I'm still not following the font changes. Why aren't the three cases below the same?
My image is that Case 1 uses the default plotoptions because no other was specified. Is that not the case? If it isn't, then what plotoptions are being used in Case 1?
Case 2 uses the default plotoptions explicitly, which should be the same as Case 1(from a user perspective), but it isn't.
Case 3 uses the "the plot options with the options you selected in the Control System Toolbox™ ... preferences editor." But I haven't run ctrlpref here, so it seems like I should be just getting back the same plotoptions object as used for Case 2. But, Case 3 is actually the same as Case 1.

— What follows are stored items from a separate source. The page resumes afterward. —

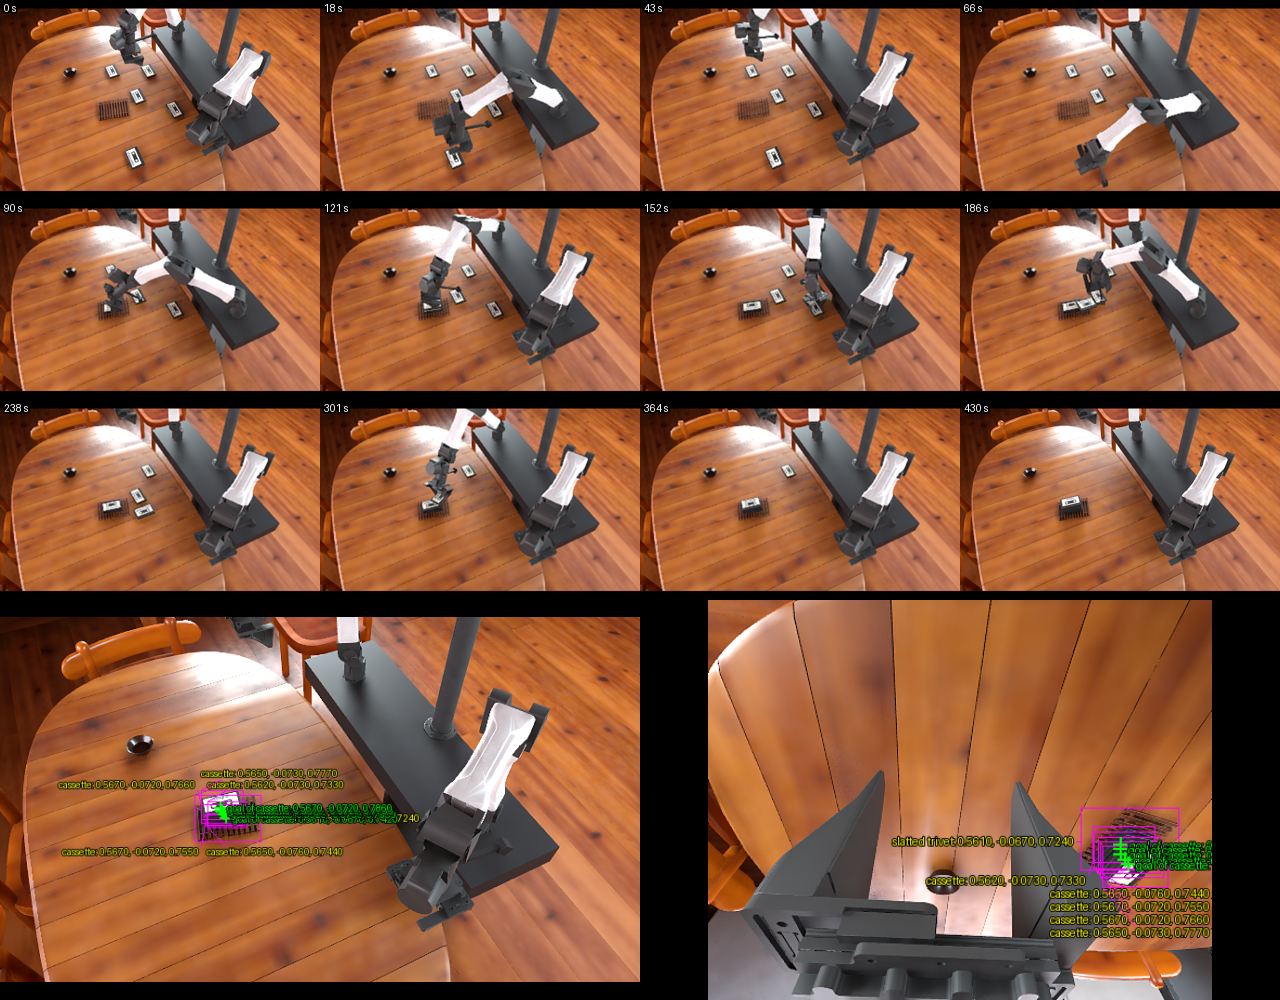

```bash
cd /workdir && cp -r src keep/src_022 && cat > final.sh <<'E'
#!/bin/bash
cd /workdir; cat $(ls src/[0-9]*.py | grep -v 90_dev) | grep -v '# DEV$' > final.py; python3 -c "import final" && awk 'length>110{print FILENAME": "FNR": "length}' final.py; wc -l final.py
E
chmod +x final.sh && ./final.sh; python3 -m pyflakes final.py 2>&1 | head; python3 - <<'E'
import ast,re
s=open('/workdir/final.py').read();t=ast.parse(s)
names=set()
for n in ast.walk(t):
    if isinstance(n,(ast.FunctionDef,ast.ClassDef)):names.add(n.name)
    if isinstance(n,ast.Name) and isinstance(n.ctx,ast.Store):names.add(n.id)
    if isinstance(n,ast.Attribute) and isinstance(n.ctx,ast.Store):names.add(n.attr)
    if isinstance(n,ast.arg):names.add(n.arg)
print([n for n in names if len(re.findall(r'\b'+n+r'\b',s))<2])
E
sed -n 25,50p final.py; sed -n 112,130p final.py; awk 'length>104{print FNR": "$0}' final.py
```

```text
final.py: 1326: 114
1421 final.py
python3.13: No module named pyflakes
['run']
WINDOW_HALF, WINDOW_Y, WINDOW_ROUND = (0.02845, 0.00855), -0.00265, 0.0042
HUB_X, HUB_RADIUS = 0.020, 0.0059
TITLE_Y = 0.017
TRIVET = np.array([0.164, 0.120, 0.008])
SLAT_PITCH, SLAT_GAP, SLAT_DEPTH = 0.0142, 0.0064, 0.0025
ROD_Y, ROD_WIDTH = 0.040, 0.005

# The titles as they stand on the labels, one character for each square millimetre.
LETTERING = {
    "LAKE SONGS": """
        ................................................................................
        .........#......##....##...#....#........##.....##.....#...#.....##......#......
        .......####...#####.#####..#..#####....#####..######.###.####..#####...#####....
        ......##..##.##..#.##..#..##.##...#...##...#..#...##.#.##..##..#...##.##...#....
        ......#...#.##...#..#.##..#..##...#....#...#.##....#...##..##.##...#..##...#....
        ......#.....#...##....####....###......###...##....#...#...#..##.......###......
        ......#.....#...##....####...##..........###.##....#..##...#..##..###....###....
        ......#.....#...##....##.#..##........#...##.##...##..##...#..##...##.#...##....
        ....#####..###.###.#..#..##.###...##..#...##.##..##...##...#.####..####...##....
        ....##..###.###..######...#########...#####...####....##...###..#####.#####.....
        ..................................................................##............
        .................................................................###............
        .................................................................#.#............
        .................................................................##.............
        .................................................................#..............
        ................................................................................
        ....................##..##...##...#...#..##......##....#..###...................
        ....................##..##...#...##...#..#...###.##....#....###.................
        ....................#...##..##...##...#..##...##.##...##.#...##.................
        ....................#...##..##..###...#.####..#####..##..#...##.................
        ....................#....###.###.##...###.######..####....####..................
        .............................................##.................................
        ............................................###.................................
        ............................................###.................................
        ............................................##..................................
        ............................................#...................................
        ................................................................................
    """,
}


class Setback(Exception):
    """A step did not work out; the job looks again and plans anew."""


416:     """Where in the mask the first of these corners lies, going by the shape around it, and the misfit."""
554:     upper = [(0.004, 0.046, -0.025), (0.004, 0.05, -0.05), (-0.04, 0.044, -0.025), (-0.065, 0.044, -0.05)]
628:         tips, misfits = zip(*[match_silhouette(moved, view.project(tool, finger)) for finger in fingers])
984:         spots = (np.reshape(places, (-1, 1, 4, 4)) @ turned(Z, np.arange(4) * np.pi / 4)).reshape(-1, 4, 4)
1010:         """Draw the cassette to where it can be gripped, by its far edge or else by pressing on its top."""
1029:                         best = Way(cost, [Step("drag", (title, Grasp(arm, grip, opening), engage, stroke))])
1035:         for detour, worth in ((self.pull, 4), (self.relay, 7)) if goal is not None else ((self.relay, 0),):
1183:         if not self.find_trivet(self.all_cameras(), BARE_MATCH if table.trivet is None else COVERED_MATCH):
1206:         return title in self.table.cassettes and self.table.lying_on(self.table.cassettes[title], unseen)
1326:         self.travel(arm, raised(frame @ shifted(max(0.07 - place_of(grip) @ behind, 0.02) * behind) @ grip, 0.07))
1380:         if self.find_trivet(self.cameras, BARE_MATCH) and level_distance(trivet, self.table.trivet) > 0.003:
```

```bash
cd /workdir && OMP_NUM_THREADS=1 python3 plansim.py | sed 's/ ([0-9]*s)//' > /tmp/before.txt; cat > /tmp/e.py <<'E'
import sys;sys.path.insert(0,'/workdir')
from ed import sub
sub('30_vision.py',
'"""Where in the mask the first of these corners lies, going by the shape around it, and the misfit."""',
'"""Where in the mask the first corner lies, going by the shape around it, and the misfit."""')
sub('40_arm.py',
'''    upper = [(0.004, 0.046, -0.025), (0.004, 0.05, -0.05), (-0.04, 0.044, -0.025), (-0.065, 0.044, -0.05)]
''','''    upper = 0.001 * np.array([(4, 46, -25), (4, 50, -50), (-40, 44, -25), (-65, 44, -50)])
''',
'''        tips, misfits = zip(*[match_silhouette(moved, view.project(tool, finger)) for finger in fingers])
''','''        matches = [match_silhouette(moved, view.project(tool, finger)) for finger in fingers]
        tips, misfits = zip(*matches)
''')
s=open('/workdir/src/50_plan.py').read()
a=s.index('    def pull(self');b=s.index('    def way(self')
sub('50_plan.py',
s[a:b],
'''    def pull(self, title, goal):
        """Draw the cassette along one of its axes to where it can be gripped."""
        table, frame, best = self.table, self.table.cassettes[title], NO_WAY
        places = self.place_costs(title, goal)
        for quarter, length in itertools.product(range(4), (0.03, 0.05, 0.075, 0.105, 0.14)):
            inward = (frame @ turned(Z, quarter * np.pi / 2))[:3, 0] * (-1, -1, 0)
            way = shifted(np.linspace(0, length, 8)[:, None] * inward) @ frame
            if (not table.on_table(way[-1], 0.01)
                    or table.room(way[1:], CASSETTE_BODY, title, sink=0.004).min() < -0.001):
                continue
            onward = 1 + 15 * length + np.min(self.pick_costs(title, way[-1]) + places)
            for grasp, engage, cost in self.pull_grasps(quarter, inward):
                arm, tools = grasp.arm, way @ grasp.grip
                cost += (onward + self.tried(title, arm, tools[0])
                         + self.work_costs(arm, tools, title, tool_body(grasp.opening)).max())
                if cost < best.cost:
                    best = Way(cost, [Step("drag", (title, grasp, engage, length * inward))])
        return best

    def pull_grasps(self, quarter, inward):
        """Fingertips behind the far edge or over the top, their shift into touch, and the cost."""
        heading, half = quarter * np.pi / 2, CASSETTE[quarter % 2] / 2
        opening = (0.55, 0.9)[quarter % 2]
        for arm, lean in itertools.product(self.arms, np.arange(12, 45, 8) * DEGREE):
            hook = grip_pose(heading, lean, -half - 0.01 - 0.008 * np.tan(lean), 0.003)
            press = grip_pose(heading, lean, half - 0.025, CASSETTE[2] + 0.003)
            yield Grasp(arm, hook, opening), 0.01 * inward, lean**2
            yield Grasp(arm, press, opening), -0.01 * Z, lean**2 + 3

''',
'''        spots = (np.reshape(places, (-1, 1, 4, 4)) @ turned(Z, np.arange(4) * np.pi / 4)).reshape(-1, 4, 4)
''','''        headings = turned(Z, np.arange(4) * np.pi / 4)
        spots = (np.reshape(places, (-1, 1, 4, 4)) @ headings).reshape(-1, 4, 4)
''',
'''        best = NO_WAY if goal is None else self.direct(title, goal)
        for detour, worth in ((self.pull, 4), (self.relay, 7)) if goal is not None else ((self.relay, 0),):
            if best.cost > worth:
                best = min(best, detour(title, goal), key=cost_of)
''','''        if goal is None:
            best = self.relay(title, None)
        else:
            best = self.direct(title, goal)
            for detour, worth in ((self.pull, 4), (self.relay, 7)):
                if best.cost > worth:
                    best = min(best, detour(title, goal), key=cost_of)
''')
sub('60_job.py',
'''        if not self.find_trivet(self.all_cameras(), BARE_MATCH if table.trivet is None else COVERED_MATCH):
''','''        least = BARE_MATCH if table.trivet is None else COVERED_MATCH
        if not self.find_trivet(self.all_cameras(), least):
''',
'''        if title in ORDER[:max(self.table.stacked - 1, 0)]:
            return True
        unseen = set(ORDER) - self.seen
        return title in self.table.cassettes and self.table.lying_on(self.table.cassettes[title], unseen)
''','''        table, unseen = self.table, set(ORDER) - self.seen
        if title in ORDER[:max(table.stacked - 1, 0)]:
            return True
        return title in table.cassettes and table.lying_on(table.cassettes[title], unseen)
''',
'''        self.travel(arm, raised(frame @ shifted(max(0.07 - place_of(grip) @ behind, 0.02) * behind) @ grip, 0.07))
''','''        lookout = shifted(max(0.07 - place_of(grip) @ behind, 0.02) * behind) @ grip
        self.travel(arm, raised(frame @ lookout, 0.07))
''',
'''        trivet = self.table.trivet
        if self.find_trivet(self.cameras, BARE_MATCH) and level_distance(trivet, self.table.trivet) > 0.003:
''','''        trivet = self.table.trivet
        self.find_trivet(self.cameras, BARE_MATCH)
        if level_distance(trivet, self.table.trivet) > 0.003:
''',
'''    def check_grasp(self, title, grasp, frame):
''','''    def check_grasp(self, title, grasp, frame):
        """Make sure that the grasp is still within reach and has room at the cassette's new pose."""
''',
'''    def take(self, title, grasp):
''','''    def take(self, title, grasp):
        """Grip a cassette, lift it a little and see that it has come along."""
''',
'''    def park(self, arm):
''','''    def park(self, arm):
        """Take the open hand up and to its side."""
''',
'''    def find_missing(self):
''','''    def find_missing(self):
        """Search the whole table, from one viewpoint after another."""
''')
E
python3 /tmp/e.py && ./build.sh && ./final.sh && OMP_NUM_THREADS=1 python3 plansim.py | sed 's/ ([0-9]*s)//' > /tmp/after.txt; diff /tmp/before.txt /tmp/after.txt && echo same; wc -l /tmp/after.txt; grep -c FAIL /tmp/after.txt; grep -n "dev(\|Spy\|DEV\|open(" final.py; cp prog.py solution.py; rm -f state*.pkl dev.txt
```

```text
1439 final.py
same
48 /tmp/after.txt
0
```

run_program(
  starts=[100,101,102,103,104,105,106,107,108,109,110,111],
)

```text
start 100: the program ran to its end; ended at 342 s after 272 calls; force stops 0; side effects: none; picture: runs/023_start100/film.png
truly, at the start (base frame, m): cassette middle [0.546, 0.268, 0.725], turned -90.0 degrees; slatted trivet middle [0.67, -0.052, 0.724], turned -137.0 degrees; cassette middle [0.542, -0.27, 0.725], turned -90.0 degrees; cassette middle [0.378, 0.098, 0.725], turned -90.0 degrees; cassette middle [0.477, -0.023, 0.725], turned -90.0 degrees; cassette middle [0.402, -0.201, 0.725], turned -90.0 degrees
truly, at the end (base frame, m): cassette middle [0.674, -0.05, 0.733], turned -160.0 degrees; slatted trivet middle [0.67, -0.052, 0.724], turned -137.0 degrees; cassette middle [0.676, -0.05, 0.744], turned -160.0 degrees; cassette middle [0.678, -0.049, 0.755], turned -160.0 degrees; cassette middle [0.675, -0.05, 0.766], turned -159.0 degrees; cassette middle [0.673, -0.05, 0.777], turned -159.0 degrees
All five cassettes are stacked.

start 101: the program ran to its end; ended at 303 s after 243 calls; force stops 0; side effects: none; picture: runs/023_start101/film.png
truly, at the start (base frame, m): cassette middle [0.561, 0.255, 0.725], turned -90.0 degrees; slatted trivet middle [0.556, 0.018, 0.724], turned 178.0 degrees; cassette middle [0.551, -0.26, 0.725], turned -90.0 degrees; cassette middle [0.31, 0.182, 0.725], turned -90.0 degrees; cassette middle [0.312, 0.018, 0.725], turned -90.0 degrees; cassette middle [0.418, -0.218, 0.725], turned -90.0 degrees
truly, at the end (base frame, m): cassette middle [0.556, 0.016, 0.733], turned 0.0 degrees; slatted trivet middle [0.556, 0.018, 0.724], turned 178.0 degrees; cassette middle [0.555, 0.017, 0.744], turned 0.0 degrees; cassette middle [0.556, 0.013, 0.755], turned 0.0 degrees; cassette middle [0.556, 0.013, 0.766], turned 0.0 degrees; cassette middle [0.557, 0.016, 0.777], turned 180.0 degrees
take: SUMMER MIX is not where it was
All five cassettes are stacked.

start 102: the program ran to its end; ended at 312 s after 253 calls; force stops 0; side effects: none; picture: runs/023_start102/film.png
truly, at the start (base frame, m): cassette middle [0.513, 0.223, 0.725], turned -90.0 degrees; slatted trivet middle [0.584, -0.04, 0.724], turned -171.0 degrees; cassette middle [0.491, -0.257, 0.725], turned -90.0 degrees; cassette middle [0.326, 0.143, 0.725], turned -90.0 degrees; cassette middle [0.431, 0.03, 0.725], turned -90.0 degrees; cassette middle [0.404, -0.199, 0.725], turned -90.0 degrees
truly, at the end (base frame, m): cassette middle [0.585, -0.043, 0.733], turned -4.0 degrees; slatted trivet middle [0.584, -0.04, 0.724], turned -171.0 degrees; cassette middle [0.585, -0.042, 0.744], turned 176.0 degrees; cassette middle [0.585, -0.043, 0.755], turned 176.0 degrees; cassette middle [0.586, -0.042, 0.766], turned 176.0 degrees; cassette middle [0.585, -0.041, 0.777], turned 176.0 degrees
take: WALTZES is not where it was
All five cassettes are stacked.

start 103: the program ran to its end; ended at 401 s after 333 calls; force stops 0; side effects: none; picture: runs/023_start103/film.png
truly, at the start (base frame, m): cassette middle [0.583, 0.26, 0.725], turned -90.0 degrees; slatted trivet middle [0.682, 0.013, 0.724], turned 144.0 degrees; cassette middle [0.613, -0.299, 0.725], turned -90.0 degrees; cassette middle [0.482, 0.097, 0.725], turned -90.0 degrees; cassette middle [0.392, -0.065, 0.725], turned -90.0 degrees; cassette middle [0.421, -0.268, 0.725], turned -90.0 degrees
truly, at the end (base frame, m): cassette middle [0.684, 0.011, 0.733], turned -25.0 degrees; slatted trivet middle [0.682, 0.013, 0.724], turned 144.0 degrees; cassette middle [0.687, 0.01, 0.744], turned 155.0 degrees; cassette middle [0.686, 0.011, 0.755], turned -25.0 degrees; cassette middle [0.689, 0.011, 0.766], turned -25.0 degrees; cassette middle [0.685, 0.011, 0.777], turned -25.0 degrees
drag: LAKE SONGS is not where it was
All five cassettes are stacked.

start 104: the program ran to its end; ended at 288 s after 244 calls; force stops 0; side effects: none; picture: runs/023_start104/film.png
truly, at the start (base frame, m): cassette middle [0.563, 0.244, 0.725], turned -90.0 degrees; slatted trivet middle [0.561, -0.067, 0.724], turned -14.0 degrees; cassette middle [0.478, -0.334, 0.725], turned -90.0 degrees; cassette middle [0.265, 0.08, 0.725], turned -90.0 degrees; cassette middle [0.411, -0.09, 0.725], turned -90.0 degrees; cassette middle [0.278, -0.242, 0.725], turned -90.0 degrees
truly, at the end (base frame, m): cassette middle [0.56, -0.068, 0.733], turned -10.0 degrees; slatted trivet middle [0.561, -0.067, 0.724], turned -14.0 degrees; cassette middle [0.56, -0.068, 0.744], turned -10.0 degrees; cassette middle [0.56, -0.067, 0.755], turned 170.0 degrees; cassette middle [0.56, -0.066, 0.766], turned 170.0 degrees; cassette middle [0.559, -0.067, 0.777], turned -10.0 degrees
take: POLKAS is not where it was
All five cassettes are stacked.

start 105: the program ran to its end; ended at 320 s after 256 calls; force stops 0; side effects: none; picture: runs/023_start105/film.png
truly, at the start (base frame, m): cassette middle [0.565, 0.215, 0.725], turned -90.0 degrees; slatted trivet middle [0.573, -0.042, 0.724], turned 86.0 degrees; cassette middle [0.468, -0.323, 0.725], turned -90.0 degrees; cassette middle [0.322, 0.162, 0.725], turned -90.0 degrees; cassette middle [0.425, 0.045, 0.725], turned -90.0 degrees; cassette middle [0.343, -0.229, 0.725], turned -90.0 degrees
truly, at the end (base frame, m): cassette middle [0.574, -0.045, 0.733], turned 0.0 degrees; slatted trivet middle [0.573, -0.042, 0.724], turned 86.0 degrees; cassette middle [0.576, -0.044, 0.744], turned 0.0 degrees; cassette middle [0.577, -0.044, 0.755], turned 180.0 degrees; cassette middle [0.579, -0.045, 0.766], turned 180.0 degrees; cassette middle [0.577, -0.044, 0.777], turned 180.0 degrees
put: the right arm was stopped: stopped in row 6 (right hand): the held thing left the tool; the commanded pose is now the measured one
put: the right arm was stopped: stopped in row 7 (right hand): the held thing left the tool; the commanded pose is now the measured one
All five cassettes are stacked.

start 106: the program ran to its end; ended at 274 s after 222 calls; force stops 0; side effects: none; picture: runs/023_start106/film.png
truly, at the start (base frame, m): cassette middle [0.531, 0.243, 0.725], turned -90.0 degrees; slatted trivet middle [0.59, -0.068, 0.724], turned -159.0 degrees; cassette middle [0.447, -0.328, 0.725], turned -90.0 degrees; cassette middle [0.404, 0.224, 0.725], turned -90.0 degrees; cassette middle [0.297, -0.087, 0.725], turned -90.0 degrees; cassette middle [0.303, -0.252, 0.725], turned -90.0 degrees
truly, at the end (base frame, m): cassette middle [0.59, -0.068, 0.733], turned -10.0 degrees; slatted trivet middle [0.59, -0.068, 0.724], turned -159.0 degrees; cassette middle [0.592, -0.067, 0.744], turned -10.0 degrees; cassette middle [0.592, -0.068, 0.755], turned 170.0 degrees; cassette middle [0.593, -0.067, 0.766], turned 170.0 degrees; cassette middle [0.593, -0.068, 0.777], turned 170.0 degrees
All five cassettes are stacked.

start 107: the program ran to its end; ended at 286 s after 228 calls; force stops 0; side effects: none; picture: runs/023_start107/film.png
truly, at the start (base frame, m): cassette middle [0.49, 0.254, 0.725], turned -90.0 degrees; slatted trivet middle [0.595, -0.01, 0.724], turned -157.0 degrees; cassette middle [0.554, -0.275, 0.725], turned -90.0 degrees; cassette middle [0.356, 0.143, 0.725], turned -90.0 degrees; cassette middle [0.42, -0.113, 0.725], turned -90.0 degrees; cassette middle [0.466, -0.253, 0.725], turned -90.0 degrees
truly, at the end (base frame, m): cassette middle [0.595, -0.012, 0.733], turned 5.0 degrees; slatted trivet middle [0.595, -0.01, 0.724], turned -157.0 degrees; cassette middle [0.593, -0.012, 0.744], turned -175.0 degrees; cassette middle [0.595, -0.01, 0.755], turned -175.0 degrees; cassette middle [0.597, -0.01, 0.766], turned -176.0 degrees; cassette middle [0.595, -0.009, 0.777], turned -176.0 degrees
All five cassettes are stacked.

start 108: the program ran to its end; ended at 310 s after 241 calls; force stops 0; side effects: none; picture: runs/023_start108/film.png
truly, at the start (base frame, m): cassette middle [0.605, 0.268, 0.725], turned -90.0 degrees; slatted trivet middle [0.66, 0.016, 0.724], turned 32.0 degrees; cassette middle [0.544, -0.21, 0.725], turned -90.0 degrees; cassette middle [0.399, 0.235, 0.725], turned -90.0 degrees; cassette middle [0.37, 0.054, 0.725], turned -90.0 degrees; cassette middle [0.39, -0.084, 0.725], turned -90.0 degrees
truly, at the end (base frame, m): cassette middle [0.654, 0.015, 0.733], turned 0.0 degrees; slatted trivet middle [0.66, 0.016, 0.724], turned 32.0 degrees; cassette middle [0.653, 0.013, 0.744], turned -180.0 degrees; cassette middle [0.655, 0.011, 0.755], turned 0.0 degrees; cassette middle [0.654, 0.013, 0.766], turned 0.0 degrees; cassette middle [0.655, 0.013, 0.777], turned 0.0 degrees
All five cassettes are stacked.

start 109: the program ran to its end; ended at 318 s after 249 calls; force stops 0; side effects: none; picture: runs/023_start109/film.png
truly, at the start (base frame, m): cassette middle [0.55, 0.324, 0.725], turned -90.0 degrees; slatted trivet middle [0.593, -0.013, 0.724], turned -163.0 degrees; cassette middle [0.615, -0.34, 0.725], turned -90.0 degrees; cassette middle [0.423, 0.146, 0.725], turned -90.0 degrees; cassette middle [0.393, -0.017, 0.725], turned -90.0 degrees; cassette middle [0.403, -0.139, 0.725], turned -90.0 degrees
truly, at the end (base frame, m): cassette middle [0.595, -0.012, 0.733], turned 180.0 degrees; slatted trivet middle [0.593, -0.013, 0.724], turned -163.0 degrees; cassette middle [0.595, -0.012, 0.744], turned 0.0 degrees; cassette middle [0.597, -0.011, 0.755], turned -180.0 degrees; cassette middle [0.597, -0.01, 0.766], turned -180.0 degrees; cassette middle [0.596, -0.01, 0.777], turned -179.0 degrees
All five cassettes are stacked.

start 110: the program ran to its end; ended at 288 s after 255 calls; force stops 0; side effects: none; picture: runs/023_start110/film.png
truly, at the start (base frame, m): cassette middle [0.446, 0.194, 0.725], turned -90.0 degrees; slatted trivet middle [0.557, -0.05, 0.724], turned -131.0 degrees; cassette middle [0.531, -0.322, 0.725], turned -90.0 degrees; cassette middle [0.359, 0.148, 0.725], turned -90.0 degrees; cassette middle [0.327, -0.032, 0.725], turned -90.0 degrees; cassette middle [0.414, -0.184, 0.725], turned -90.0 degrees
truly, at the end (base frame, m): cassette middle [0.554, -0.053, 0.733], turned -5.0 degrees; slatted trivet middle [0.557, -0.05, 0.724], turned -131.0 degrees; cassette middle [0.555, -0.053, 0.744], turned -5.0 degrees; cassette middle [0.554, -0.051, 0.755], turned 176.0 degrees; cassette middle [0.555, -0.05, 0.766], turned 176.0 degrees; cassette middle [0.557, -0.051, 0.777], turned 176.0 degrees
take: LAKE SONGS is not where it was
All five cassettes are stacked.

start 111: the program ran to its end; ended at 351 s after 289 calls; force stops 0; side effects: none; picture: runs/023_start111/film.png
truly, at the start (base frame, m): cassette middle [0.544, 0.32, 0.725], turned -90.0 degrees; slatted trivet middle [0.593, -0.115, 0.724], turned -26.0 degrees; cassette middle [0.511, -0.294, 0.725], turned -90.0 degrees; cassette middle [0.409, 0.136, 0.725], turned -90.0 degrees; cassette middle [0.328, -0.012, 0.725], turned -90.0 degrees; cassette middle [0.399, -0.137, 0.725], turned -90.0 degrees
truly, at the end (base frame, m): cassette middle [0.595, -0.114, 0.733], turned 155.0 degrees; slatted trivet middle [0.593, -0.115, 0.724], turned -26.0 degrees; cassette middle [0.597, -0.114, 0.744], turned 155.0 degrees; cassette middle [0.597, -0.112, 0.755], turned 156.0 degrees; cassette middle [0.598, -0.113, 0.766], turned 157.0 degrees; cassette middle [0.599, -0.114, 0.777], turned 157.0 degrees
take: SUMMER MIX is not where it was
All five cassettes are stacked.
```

From a user perspective, based on my current understanding, I think that all three of these cases should yield the same results as they should all be based on the same default settings, whatever they may be.
s = tf("s");
G = 1/s*exp(-0.1*s);
% Case 1
figure
bodeplot(G)
% Case 2
figure
bodeplot(G,bodeoptions)
% Case 3
figure
bodeplot(G,bodeoptions('cstprefs'))
If I had changed the local preferences using ctrlpref, then I would expect that those would be used for all three of these cases. As it stands, it sounds like if I do have local preferences defined (after using ctrlpref), they are completely ignored unless I force them into action using bodeoptions('cstprefs'), which seems counter to the whole point of setting preferences via ctrlpref in the first place.
As it turns out, the defaults for bodeoptions are not the same as the defaults for bodeoptions('cstprefs')
opts1 = bodeoptions;
opts2 = bodeoptions('cstprefs');
isequal(opts1,opts2)
ans = logical
0
opts1.Title
ans = struct with fields:
String: 'Bode Diagram' FontSize: 8 FontWeight: 'Normal' FontAngle: 'Normal' Color: [0 0 0] Interpreter: 'tex'
opts2.Title
ans = struct with fields:
String: 'Bode Diagram' FontSize: 11 FontWeight: 'bold' FontAngle: 'normal' Color: [0 0 0] Interpreter: 'tex'
So the explains the difference between Case 2 and Case 3, and Case 1 looks like it uses bodeoptions('cstprefs') under the hood. But that naturally leads to the question of why bodeoptions and bodeoptions('cstprefs') return different results when no action was taken to modify the default preferences in the first place.